Ipea: Sarney, Collor e FHC erraram ao deixar serviço público na mão do setor privado

Estudo mostra que investimentos em transportes cresceram de R$ 7 bilhões para R$ 23,4 bilhões no governo Lula, puxados pelo desempenho do setor rodoviário

São Paulo – O Instituto de Pesquisa Econômica Aplicada (Ipea) considera um equívoco a decisão tomada pelos governos das décadas de 1980, 1990 e começo dos anos 2000 de deixar ao setor privado investimentos que cabem ao Estado. 
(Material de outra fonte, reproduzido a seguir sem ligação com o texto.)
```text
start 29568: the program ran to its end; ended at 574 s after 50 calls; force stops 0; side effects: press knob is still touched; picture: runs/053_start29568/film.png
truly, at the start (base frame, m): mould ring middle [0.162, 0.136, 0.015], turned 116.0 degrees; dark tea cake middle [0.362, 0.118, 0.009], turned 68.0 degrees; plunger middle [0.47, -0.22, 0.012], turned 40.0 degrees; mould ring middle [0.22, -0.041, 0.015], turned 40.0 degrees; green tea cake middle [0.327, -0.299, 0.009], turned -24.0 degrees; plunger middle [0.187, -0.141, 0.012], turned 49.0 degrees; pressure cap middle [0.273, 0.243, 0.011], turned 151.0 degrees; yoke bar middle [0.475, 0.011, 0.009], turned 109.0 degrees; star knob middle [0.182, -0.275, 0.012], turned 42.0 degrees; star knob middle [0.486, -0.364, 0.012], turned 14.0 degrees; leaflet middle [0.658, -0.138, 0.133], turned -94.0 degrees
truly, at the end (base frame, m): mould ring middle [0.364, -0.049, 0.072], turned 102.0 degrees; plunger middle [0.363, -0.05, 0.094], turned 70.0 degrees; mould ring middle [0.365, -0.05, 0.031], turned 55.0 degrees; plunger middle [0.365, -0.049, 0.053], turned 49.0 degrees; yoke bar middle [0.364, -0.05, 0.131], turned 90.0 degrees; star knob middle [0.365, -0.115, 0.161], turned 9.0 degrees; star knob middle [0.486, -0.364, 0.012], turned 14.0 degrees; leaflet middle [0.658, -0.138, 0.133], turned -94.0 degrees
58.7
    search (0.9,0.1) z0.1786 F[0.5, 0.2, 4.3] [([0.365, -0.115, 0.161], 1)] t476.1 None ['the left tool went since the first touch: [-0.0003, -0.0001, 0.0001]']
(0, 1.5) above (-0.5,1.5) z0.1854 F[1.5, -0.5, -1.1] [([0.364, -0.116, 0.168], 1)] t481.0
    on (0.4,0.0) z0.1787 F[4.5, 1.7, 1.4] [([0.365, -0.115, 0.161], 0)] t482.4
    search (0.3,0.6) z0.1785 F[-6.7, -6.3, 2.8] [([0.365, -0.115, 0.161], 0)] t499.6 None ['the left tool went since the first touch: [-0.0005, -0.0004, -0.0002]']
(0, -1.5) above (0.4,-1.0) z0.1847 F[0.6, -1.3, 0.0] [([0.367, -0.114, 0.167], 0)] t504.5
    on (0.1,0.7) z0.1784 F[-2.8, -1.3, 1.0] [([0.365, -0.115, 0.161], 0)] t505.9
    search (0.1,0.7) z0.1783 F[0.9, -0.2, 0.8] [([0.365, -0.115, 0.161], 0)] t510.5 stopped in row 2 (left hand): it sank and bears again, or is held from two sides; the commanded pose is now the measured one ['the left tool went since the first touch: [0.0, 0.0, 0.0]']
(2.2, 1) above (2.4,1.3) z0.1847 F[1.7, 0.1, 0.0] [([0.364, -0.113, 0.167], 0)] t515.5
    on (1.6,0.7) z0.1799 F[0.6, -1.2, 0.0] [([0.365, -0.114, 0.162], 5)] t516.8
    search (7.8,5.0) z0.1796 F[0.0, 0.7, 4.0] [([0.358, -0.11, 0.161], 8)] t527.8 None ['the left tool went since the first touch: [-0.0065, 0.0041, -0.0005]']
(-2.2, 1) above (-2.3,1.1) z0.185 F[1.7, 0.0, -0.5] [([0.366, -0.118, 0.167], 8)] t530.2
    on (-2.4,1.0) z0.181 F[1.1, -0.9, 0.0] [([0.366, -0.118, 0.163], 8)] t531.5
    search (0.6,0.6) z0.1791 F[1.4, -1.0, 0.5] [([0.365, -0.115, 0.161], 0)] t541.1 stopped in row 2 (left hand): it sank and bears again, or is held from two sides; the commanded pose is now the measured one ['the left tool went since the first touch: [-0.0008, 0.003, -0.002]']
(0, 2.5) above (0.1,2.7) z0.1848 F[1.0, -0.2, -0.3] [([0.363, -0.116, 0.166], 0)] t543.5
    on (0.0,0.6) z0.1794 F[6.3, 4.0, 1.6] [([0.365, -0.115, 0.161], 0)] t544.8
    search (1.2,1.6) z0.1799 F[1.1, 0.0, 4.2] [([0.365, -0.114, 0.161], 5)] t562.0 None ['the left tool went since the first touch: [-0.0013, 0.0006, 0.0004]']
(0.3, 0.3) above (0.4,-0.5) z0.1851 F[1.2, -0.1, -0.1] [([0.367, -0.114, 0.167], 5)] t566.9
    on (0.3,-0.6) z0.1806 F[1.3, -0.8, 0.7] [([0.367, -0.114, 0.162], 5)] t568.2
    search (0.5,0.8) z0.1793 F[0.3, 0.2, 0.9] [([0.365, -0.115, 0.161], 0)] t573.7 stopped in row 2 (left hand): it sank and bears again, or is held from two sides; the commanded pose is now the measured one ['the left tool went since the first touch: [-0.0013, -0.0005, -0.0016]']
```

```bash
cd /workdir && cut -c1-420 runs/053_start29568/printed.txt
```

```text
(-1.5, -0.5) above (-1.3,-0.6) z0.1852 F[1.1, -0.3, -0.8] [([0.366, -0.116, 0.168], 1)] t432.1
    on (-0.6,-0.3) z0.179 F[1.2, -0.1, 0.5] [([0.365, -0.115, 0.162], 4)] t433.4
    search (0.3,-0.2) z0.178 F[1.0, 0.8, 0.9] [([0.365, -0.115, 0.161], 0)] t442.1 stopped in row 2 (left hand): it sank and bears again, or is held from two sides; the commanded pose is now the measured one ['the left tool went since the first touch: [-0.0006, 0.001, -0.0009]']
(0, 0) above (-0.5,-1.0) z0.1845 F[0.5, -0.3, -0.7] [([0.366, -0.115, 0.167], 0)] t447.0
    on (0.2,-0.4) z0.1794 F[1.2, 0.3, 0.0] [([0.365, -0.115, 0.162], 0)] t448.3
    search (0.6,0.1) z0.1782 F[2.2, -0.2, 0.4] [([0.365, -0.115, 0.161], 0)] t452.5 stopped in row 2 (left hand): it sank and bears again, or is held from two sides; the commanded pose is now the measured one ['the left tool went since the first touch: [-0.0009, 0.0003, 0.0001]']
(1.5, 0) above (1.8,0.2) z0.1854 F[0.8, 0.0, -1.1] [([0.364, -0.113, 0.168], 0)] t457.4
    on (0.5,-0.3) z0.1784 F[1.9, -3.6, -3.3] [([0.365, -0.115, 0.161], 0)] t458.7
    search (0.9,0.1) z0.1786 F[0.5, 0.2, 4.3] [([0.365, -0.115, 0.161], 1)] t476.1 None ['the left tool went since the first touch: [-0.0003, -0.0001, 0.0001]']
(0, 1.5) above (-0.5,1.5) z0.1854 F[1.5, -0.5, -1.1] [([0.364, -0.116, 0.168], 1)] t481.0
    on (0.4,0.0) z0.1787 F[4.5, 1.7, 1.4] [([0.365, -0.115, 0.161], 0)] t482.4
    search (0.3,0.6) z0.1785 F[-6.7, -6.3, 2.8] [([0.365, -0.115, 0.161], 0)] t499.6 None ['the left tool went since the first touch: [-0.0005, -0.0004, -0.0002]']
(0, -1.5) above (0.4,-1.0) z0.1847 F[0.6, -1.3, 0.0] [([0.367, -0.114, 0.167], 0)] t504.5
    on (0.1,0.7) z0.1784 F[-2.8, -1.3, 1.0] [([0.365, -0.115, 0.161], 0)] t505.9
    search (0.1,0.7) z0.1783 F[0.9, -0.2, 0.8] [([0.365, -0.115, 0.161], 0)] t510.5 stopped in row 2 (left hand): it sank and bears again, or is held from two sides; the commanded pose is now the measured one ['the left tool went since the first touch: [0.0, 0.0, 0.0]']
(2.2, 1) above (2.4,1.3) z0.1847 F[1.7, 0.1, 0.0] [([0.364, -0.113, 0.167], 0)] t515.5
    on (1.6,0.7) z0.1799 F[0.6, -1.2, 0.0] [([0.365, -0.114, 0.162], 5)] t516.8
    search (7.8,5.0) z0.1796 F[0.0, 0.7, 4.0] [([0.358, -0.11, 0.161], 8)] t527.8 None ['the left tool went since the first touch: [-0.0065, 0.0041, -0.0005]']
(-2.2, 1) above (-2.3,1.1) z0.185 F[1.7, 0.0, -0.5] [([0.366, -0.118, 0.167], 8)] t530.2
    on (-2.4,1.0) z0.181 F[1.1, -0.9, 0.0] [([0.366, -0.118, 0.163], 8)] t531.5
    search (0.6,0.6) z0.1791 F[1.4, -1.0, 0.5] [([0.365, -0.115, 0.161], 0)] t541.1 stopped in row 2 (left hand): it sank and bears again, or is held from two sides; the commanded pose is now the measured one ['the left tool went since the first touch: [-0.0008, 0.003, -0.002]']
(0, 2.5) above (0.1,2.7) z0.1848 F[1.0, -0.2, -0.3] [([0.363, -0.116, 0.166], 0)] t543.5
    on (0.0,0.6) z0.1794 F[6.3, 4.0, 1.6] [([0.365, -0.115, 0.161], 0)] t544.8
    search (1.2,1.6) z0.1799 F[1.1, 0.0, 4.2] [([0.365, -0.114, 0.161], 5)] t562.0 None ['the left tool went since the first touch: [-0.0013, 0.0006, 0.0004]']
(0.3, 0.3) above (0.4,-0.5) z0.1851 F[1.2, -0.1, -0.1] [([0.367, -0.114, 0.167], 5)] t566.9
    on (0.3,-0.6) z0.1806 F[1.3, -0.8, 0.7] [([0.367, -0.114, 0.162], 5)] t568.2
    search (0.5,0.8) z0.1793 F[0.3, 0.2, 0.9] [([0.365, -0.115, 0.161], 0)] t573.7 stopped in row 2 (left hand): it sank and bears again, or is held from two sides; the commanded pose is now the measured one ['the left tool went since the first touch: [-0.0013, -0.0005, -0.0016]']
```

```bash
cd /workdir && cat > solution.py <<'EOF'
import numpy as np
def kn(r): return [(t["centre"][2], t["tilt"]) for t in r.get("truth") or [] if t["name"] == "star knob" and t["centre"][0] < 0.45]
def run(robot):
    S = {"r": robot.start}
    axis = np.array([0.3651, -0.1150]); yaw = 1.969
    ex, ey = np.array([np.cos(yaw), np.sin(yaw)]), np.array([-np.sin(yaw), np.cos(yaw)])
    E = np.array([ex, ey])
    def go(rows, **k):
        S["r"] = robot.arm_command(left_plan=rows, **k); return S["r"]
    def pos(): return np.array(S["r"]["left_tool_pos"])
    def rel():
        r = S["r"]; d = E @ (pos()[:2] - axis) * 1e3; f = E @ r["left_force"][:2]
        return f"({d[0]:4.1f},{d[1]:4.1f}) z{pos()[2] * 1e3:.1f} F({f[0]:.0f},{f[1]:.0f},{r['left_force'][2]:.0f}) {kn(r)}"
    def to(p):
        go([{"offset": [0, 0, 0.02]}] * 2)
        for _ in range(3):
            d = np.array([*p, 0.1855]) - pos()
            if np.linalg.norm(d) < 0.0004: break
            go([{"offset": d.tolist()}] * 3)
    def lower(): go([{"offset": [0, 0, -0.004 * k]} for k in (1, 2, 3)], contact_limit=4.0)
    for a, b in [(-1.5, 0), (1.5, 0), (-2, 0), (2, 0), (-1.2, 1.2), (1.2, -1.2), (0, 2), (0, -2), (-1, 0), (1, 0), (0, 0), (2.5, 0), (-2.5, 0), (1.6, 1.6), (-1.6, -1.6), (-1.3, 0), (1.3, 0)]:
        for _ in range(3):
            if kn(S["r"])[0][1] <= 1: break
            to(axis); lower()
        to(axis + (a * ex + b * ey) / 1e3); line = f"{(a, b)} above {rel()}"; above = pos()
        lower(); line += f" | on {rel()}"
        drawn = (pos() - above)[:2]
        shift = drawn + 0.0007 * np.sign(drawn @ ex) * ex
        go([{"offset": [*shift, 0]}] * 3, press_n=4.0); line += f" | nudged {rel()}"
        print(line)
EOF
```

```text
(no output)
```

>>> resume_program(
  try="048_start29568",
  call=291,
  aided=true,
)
Em estudo divulgado ontem (14), os pesquisadores Carlos Alvares da Silva Campos Neto e Fernanda Serna de Moura indicam que o período compreendido pelos governos de José Sarney (1985-90),  Fernando Collor (1990-92), Itamar Franco (1992-94) e Fernando Henrique Cardoso (1995-2002) foi guiado pela leitura de que o setor privado poderia ser uma alternativa para a garantia dos investimentos necessários ao desenvolvimento nacional e ao bem-estar social. 

“Contudo, deve-se ter clareza sobre os limites para o interesse do capital privado – o retorno financeiro dos empreendimentos”, adverte o comunicado. “Ressalta-se que a estruturação de financiamento a projetos de infraestrutura fica condicionada às expectativas de viabilidade econômico-financeira.” Em outras palavras, neste período de quase duas décadas o setor privado fez aportes unicamente nas áreas nas quais vislumbrava uma alta taxa de retorno, como em energia.

Os pesquisadores consideram que o transporte público foi o mais prejudicado por esta leitura, o que inclui rodovias, ferrovias, portos e aeroportos. De 2003 a 2010, durante o governo Lula, o Estado recuperou a capacidade de desenvolvimento do setor e os investimentos totais, somado o setor privado, foram de R$ 7 bilhões a R$ 23,4 bilhões. “Este resultado reflete a decisão do governo de assumir postura ativa na melhoria da infraestrutura de transporte no país, a fim de reduzir os gargalos ao desenvolvimento”, observa o Ipea. Na malha rodoviária a expansão foi de R$ 2,9 bilhões para R$ 14 bilhões. O aporte particular manteve-se praticamente inalterado ao longo de duas décadas, em R$ 1,8 bilhão, havendo uma ampliação apenas a partir de 2008, por meio do estímulo estatal do Programa de Aceleração do Crescimento (PAC). 

A mesma curva para cima é registrada no setor ferroviário, que mantinha rumo incerto de investimentos públicos até 2008, momento a partir do qual o governo toma a decisão de que a expansão da malha se dará pelo trabalho da concessionária pública Valec, o que triplica o montante investido em relação ao último ano do governo FHC – R$ 5,53 bilhões. 

O estudo inclui ainda dois alertas. O primeiro é o de que no setor aeroviário há um quadro diferente em relação às demais modalidades de transporte. Apesar de o aporte público passar do nada no final da gestão do PSDB para R$ 1,3 bilhão no último ano de Lula, a leitura é de que se trata de um montante “ainda limitado diante das necessidades oriundas do forte crescimento da demanda por transporte aéreo no Brasil”, o que exige a participação privada. Em fevereiro, o governo de Dilma Rousseff concedeu os terminais de Cumbica, em Guarulhos, Viracopos, em Campinas, e Juscelino Kubitschek, em Brasília, por R$ 24,5 bilhões, operação que levantou um debate em torno das privatizações entre PT e PSDB.

O outro ponto para o qual o Ipea chama atenção é para a necessidade de que o Estado não deixe de lado seu papel indutor do desenvolvimento, sob pena de retornar à situação pré-2003. “Em caso de restrições às despesas”, diz o Ipea, as empresas privadas “limitarão suas aplicações, podendo provocar reversão do processo de recuperação e ampliação destas infraestruturas.”